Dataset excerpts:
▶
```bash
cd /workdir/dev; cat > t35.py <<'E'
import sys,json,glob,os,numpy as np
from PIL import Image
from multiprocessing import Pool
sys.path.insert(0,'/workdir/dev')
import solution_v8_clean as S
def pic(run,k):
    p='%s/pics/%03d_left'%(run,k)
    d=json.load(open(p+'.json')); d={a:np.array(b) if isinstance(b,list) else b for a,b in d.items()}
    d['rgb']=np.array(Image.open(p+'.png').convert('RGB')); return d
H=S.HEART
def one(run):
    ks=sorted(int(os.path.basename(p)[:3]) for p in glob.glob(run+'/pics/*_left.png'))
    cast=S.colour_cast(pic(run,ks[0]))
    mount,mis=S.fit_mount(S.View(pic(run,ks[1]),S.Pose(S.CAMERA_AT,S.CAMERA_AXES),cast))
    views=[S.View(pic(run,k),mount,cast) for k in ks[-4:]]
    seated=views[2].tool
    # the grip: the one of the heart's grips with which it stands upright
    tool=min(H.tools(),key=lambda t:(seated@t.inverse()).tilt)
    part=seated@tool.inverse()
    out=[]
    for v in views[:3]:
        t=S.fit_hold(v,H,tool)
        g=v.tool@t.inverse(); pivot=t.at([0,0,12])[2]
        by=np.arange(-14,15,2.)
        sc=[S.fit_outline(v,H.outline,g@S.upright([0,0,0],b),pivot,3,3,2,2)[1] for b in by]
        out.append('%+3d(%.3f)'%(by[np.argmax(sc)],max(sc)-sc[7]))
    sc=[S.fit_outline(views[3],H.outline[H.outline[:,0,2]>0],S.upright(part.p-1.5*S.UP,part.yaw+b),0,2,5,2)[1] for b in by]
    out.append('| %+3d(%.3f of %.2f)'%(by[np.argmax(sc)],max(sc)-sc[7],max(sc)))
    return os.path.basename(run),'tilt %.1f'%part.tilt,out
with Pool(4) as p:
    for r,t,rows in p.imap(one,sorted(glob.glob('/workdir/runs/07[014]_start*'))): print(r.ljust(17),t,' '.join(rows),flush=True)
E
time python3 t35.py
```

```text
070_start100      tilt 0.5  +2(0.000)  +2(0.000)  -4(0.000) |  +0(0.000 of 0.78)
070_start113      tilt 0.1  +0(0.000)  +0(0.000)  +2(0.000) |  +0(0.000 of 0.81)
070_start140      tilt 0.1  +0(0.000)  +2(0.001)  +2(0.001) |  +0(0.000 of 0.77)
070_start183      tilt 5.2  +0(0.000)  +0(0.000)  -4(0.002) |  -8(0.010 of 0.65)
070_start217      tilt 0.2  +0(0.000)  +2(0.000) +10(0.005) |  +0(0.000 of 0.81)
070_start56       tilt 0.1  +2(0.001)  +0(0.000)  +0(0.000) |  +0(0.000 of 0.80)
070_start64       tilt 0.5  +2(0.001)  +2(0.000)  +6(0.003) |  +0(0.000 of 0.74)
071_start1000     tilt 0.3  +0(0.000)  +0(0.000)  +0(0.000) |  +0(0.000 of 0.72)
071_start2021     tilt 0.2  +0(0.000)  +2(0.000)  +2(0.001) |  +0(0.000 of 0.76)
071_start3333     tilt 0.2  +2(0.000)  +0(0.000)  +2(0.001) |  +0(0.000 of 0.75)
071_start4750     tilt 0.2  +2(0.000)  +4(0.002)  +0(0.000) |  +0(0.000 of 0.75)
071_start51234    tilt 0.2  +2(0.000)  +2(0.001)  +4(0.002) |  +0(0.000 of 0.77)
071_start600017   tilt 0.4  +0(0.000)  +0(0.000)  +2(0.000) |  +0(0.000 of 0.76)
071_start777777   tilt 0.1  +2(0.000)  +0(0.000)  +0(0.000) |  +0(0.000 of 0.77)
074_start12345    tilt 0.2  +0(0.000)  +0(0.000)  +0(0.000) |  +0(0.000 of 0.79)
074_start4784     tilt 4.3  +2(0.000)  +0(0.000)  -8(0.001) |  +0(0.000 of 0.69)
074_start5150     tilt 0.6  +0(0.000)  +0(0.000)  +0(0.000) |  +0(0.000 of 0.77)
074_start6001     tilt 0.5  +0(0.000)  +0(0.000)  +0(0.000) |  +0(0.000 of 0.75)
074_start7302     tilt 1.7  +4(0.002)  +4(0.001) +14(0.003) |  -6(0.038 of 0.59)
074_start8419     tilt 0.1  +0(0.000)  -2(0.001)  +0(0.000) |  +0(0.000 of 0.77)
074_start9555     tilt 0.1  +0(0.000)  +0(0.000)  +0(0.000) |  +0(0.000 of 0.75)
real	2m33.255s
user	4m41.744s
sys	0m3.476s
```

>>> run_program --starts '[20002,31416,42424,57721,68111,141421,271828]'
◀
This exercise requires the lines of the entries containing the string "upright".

    # the grip: the one of the heart's grips with which it stands upright
        sc=[S.fit_outline(v,H.outline,g@S.upright([0,0,0],b),pivot,3,3,2,2)[1] for b in by]
    sc=[S.fit_outline(views[3],H.outline[H.outline[:,0,2]>0],S.upright(part.p-1.5*S.UP,part.yaw+b),0,2,5,2)[1] for b in by]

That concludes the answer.